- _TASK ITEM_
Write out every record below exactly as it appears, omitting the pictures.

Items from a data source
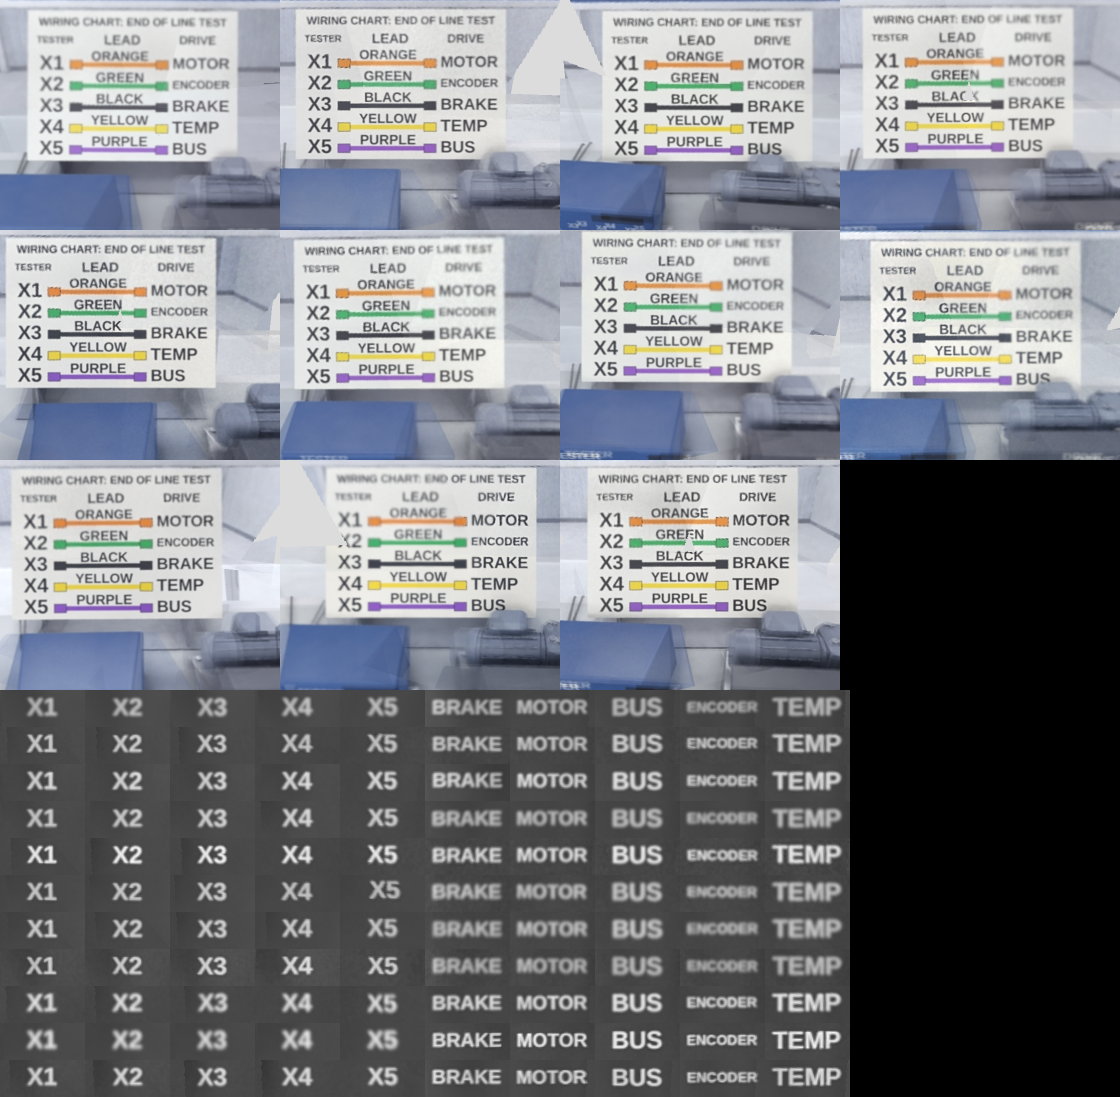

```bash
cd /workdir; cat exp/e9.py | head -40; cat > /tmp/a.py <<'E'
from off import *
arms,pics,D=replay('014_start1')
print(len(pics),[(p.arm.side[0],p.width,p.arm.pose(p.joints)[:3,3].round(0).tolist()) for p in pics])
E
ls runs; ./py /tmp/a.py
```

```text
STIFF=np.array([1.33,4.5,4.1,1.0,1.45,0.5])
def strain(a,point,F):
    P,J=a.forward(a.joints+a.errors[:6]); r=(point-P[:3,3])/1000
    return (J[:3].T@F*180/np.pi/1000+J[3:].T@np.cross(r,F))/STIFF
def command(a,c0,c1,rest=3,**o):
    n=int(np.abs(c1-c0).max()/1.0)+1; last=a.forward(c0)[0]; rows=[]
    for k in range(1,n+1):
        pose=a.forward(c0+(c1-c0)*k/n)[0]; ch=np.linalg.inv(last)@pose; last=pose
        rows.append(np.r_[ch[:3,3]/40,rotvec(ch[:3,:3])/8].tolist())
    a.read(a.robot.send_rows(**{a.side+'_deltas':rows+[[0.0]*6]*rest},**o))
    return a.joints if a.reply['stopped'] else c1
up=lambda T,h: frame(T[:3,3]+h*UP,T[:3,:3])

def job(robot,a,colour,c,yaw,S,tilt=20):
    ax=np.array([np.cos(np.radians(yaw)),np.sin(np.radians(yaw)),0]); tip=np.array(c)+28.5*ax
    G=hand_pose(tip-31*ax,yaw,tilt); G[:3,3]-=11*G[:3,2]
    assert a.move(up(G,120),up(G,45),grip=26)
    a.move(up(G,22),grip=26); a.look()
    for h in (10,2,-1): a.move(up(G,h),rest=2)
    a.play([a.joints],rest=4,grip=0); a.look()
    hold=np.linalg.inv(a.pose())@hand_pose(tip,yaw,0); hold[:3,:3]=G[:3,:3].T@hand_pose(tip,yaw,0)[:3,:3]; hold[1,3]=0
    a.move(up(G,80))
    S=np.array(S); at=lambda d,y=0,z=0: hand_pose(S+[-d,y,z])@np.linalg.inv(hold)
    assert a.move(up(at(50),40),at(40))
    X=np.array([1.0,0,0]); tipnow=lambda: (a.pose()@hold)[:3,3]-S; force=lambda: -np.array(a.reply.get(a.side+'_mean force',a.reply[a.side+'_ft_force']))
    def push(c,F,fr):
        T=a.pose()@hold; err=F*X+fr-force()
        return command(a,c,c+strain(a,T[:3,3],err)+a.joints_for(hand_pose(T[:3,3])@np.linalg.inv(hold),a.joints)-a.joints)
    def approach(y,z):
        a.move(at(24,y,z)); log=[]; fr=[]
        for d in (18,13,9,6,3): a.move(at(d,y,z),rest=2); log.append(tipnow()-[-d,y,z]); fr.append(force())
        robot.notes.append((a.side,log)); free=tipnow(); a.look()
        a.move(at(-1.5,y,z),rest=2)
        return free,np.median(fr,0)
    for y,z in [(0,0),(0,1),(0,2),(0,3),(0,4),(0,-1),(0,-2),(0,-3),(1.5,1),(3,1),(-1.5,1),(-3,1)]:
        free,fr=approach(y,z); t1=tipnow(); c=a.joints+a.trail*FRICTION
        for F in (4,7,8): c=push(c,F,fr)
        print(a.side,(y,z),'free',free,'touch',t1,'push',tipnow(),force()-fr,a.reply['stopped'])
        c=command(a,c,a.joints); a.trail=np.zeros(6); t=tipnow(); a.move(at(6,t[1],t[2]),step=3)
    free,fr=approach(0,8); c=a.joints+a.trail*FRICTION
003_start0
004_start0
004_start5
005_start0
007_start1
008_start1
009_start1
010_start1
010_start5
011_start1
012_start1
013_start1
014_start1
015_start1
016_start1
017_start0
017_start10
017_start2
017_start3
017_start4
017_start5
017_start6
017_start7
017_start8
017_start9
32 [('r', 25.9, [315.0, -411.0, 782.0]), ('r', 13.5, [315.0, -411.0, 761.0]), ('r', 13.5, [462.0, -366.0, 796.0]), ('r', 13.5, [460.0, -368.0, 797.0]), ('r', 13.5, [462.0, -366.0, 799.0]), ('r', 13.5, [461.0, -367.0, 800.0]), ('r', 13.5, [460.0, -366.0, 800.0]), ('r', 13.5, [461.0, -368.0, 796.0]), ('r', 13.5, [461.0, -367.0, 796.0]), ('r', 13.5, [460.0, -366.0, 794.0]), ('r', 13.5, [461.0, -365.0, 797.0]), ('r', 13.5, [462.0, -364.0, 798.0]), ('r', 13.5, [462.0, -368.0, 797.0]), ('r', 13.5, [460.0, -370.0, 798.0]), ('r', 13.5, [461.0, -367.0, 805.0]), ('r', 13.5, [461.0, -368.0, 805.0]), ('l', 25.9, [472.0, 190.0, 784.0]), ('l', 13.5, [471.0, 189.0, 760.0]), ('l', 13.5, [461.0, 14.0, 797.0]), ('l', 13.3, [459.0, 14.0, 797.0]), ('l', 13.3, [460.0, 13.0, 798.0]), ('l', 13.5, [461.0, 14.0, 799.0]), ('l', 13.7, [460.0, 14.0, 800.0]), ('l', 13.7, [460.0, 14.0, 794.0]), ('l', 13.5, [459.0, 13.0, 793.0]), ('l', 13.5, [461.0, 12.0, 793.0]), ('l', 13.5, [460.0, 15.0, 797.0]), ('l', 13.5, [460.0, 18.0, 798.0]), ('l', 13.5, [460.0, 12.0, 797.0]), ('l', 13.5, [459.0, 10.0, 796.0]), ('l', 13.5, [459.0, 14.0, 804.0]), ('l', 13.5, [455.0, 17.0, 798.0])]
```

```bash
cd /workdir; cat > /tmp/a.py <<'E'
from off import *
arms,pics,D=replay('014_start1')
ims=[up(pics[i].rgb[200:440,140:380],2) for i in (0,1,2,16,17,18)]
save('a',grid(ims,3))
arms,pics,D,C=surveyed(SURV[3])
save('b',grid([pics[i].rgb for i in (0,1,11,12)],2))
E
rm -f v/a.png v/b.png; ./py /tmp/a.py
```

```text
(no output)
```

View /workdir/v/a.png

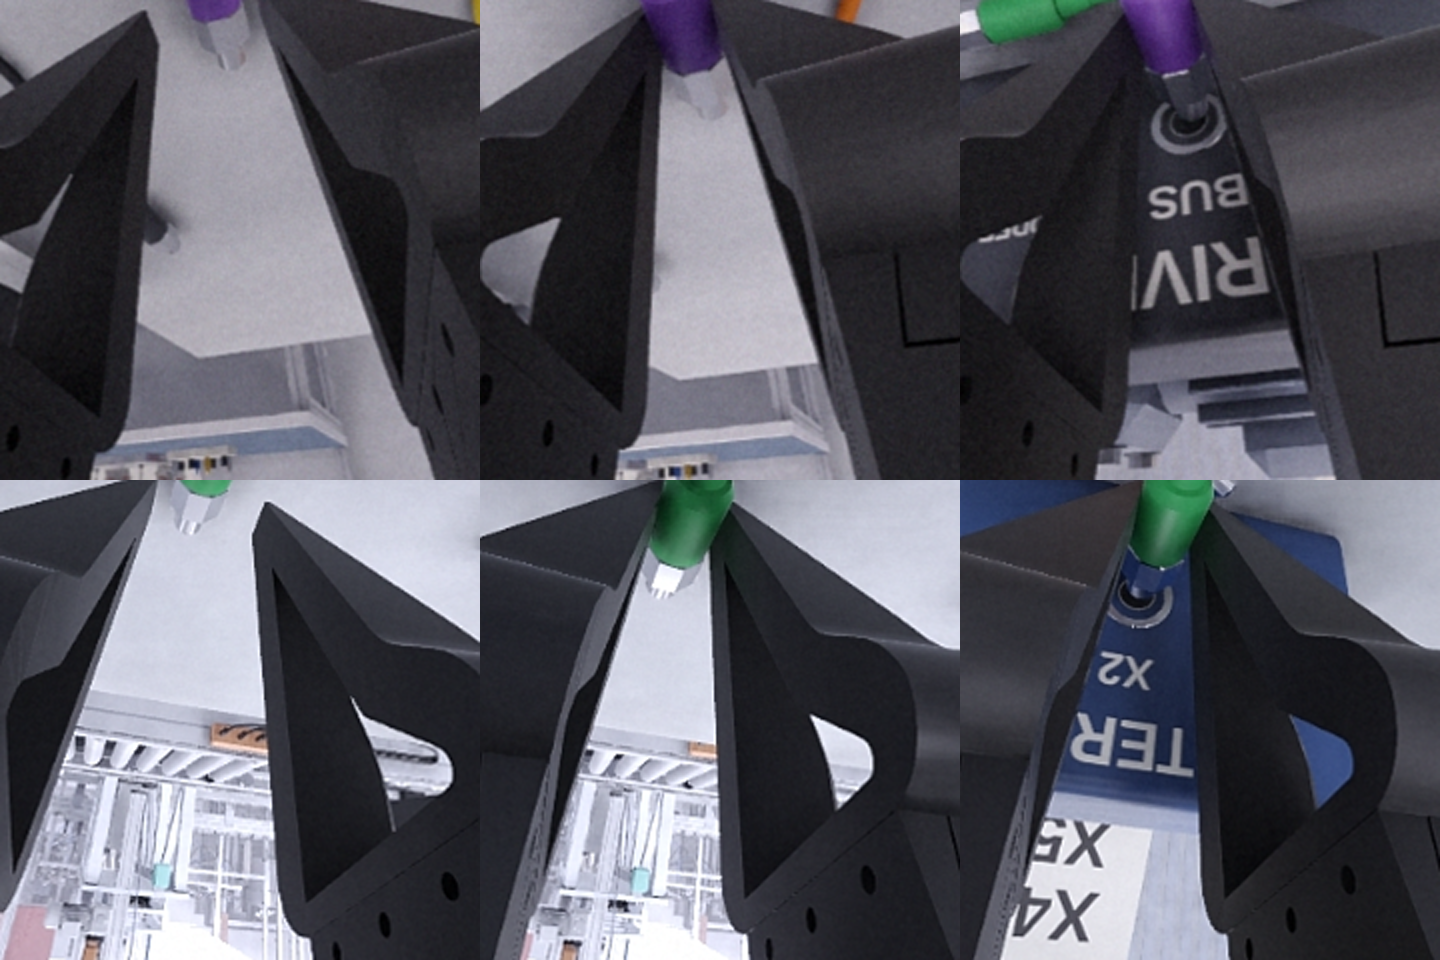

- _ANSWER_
```bash
cd /workdir; cat exp/e9.py | head -40; cat > /tmp/a.py <<'E'
from off import *
arms,pics,D=replay('014_start1')
print(len(pics),[(p.arm.side[0],p.width,p.arm.pose(p.joints)[:3,3].round(0).tolist()) for p in pics])
E
ls runs; ./py /tmp/a.py
```

```text
STIFF=np.array([1.33,4.5,4.1,1.0,1.45,0.5])
def strain(a,point,F):
    P,J=a.forward(a.joints+a.errors[:6]); r=(point-P[:3,3])/1000
    return (J[:3].T@F*180/np.pi/1000+J[3:].T@np.cross(r,F))/STIFF
def command(a,c0,c1,rest=3,**o):
    n=int(np.abs(c1-c0).max()/1.0)+1; last=a.forward(c0)[0]; rows=[]
    for k in range(1,n+1):
        pose=a.forward(c0+(c1-c0)*k/n)[0]; ch=np.linalg.inv(last)@pose; last=pose
        rows.append(np.r_[ch[:3,3]/40,rotvec(ch[:3,:3])/8].tolist())
    a.read(a.robot.send_rows(**{a.side+'_deltas':rows+[[0.0]*6]*rest},**o))
    return a.joints if a.reply['stopped'] else c1
up=lambda T,h: frame(T[:3,3]+h*UP,T[:3,:3])

def job(robot,a,colour,c,yaw,S,tilt=20):
    ax=np.array([np.cos(np.radians(yaw)),np.sin(np.radians(yaw)),0]); tip=np.array(c)+28.5*ax
    G=hand_pose(tip-31*ax,yaw,tilt); G[:3,3]-=11*G[:3,2]
    assert a.move(up(G,120),up(G,45),grip=26)
    a.move(up(G,22),grip=26); a.look()
    for h in (10,2,-1): a.move(up(G,h),rest=2)
    a.play([a.joints],rest=4,grip=0); a.look()
    hold=np.linalg.inv(a.pose())@hand_pose(tip,yaw,0); hold[:3,:3]=G[:3,:3].T@hand_pose(tip,yaw,0)[:3,:3]; hold[1,3]=0
    a.move(up(G,80))
    S=np.array(S); at=lambda d,y=0,z=0: hand_pose(S+[-d,y,z])@np.linalg.inv(hold)
    assert a.move(up(at(50),40),at(40))
    X=np.array([1.0,0,0]); tipnow=lambda: (a.pose()@hold)[:3,3]-S; force=lambda: -np.array(a.reply.get(a.side+'_mean force',a.reply[a.side+'_ft_force']))
    def push(c,F,fr):
        T=a.pose()@hold; err=F*X+fr-force()
        return command(a,c,c+strain(a,T[:3,3],err)+a.joints_for(hand_pose(T[:3,3])@np.linalg.inv(hold),a.joints)-a.joints)
    def approach(y,z):
        a.move(at(24,y,z)); log=[]; fr=[]
        for d in (18,13,9,6,3): a.move(at(d,y,z),rest=2); log.append(tipnow()-[-d,y,z]); fr.append(force())
        robot.notes.append((a.side,log)); free=tipnow(); a.look()
        a.move(at(-1.5,y,z),rest=2)
        return free,np.median(fr,0)
    for y,z in [(0,0),(0,1),(0,2),(0,3),(0,4),(0,-1),(0,-2),(0,-3),(1.5,1),(3,1),(-1.5,1),(-3,1)]:
        free,fr=approach(y,z); t1=tipnow(); c=a.joints+a.trail*FRICTION
        for F in (4,7,8): c=push(c,F,fr)
        print(a.side,(y,z),'free',free,'touch',t1,'push',tipnow(),force()-fr,a.reply['stopped'])
        c=command(a,c,a.joints); a.trail=np.zeros(6); t=tipnow(); a.move(at(6,t[1],t[2]),step=3)
    free,fr=approach(0,8); c=a.joints+a.trail*FRICTION
003_start0
004_start0
004_start5
005_start0
007_start1
008_start1
009_start1
010_start1
010_start5
011_start1
012_start1
013_start1
014_start1
015_start1
016_start1
017_start0
017_start10
017_start2
017_start3
017_start4
017_start5
017_start6
017_start7
017_start8
017_start9
32 [('r', 25.9, [315.0, -411.0, 782.0]), ('r', 13.5, [315.0, -411.0, 761.0]), ('r', 13.5, [462.0, -366.0, 796.0]), ('r', 13.5, [460.0, -368.0, 797.0]), ('r', 13.5, [462.0, -366.0, 799.0]), ('r', 13.5, [461.0, -367.0, 800.0]), ('r', 13.5, [460.0, -366.0, 800.0]), ('r', 13.5, [461.0, -368.0, 796.0]), ('r', 13.5, [461.0, -367.0, 796.0]), ('r', 13.5, [460.0, -366.0, 794.0]), ('r', 13.5, [461.0, -365.0, 797.0]), ('r', 13.5, [462.0, -364.0, 798.0]), ('r', 13.5, [462.0, -368.0, 797.0]), ('r', 13.5, [460.0, -370.0, 798.0]), ('r', 13.5, [461.0, -367.0, 805.0]), ('r', 13.5, [461.0, -368.0, 805.0]), ('l', 25.9, [472.0, 190.0, 784.0]), ('l', 13.5, [471.0, 189.0, 760.0]), ('l', 13.5, [461.0, 14.0, 797.0]), ('l', 13.3, [459.0, 14.0, 797.0]), ('l', 13.3, [460.0, 13.0, 798.0]), ('l', 13.5, [461.0, 14.0, 799.0]), ('l', 13.7, [460.0, 14.0, 800.0]), ('l', 13.7, [460.0, 14.0, 794.0]), ('l', 13.5, [459.0, 13.0, 793.0]), ('l', 13.5, [461.0, 12.0, 793.0]), ('l', 13.5, [460.0, 15.0, 797.0]), ('l', 13.5, [460.0, 18.0, 798.0]), ('l', 13.5, [460.0, 12.0, 797.0]), ('l', 13.5, [459.0, 10.0, 796.0]), ('l', 13.5, [459.0, 14.0, 804.0]), ('l', 13.5, [455.0, 17.0, 798.0])]
```

```bash
cd /workdir; cat > /tmp/a.py <<'E'
from off import *
arms,pics,D=replay('014_start1')
ims=[up(pics[i].rgb[200:440,140:380],2) for i in (0,1,2,16,17,18)]
save('a',grid(ims,3))
arms,pics,D,C=surveyed(SURV[3])
save('b',grid([pics[i].rgb for i in (0,1,11,12)],2))
E
rm -f v/a.png v/b.png; ./py /tmp/a.py
```

```text
(no output)
```

View /workdir/v/a.png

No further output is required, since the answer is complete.